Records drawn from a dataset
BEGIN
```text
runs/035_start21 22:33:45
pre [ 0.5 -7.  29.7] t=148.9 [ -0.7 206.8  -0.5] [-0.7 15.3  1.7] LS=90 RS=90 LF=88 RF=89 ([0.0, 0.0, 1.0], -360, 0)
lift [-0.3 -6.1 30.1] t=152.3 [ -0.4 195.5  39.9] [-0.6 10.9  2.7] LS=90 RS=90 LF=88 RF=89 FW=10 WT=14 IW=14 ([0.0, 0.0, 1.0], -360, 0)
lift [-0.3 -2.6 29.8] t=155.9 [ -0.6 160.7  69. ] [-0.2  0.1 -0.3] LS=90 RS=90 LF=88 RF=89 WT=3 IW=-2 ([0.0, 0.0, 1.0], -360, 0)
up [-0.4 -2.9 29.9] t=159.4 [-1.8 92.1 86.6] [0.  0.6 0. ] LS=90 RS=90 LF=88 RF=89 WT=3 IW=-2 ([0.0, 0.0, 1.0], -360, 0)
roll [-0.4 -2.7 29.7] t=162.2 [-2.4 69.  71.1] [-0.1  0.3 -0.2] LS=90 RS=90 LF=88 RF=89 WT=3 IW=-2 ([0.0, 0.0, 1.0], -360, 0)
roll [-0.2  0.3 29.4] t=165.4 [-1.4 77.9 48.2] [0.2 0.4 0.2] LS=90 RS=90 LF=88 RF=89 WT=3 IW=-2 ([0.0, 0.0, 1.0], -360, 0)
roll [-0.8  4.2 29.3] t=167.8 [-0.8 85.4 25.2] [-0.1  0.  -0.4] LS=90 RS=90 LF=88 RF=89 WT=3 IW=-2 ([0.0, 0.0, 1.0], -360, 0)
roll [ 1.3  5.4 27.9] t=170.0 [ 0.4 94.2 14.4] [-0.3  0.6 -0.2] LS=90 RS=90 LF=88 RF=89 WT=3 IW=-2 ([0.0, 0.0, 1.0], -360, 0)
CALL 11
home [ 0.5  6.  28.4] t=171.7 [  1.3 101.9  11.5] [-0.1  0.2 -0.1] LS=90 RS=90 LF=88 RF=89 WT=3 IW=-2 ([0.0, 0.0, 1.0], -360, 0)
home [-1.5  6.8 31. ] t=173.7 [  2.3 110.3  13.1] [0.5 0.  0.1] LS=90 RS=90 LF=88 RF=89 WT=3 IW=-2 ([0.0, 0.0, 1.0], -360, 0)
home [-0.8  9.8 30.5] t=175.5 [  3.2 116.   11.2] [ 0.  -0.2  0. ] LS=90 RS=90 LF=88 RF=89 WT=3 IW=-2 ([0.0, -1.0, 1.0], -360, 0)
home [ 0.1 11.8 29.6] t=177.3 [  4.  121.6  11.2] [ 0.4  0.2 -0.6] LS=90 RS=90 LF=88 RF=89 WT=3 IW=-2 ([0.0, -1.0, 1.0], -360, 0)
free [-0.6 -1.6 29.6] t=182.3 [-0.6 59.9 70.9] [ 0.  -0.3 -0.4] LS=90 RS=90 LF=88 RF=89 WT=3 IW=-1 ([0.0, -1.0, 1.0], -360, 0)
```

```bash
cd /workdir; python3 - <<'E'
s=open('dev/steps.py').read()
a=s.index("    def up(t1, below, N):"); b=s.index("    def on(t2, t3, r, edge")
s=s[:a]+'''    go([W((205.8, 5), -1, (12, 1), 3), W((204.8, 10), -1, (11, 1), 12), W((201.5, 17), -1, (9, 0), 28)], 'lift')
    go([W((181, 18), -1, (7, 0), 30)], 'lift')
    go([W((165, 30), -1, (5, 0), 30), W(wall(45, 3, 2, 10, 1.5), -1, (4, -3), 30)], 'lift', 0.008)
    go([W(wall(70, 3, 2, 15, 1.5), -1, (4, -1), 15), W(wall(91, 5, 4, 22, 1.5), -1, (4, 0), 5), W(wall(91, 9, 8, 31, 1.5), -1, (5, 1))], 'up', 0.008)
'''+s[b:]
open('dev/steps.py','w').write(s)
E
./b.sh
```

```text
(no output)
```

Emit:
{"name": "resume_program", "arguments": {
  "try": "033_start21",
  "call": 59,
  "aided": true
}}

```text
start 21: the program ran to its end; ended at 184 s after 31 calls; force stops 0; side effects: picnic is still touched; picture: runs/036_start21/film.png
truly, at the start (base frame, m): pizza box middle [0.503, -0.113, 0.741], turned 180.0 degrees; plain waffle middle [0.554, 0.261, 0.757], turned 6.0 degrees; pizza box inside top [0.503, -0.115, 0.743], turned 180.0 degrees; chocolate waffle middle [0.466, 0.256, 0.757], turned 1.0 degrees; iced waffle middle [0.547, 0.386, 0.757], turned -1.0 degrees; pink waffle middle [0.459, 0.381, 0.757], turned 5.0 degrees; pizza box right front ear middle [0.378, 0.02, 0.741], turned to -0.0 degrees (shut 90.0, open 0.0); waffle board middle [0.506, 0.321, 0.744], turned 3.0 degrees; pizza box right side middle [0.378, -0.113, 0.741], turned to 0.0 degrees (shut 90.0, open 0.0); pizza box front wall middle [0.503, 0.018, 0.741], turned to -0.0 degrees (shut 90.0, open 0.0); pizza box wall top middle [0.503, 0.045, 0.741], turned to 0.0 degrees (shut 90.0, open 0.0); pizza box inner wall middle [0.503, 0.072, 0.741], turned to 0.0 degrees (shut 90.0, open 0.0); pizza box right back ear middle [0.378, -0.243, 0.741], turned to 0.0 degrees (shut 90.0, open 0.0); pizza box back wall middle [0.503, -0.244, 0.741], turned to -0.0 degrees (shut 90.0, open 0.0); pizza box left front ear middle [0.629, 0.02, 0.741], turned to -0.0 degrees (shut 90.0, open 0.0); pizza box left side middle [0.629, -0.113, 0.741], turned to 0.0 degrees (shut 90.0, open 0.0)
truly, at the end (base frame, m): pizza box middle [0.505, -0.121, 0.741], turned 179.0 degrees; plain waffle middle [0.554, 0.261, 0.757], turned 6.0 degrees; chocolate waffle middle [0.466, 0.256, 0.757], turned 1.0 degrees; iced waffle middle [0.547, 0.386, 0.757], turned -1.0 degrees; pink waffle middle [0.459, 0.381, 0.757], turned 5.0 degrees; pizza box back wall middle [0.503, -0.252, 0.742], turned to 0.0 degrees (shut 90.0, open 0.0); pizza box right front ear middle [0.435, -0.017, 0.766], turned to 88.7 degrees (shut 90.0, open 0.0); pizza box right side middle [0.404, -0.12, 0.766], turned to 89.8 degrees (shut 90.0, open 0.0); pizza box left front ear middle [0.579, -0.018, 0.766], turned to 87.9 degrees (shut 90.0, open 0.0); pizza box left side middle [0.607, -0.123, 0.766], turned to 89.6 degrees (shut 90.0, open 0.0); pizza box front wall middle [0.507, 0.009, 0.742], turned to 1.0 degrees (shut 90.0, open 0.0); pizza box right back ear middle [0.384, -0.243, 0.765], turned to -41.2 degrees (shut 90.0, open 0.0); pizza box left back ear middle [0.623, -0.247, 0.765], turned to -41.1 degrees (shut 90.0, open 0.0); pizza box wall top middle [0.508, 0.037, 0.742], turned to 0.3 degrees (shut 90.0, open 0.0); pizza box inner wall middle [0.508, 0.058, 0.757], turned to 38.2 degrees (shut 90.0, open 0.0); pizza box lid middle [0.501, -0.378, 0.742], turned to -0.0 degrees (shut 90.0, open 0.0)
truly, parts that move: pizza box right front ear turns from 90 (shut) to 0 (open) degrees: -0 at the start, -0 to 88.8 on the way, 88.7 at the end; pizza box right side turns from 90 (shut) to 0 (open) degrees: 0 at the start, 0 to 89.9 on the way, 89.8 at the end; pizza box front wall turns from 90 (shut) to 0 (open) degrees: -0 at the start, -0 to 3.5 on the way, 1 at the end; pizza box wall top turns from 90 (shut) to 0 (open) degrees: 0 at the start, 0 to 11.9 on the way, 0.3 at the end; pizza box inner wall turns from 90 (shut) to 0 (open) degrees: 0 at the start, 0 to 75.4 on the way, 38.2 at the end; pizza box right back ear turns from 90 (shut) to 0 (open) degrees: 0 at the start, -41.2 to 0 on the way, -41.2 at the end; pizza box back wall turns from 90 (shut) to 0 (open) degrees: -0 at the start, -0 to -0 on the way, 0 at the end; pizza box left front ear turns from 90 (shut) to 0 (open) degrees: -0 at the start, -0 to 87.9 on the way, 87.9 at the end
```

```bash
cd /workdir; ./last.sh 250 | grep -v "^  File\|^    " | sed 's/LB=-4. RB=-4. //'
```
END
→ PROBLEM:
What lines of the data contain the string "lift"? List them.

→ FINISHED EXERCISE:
lift [-0.3 -6.1 30.1] t=152.3 [ -0.4 195.5  39.9] [-0.6 10.9  2.7] LS=90 RS=90 LF=88 RF=89 FW=10 WT=14 IW=14 ([0.0, 0.0, 1.0], -360, 0)
lift [-0.3 -2.6 29.8] t=155.9 [ -0.6 160.7  69. ] [-0.2  0.1 -0.3] LS=90 RS=90 LF=88 RF=89 WT=3 IW=-2 ([0.0, 0.0, 1.0], -360, 0)
s=s[:a]+'''    go([W((205.8, 5), -1, (12, 1), 3), W((204.8, 10), -1, (11, 1), 12), W((201.5, 17), -1, (9, 0), 28)], 'lift')
    go([W((181, 18), -1, (7, 0), 30)], 'lift')
    go([W((165, 30), -1, (5, 0), 30), W(wall(45, 3, 2, 10, 1.5), -1, (4, -3), 30)], 'lift', 0.008)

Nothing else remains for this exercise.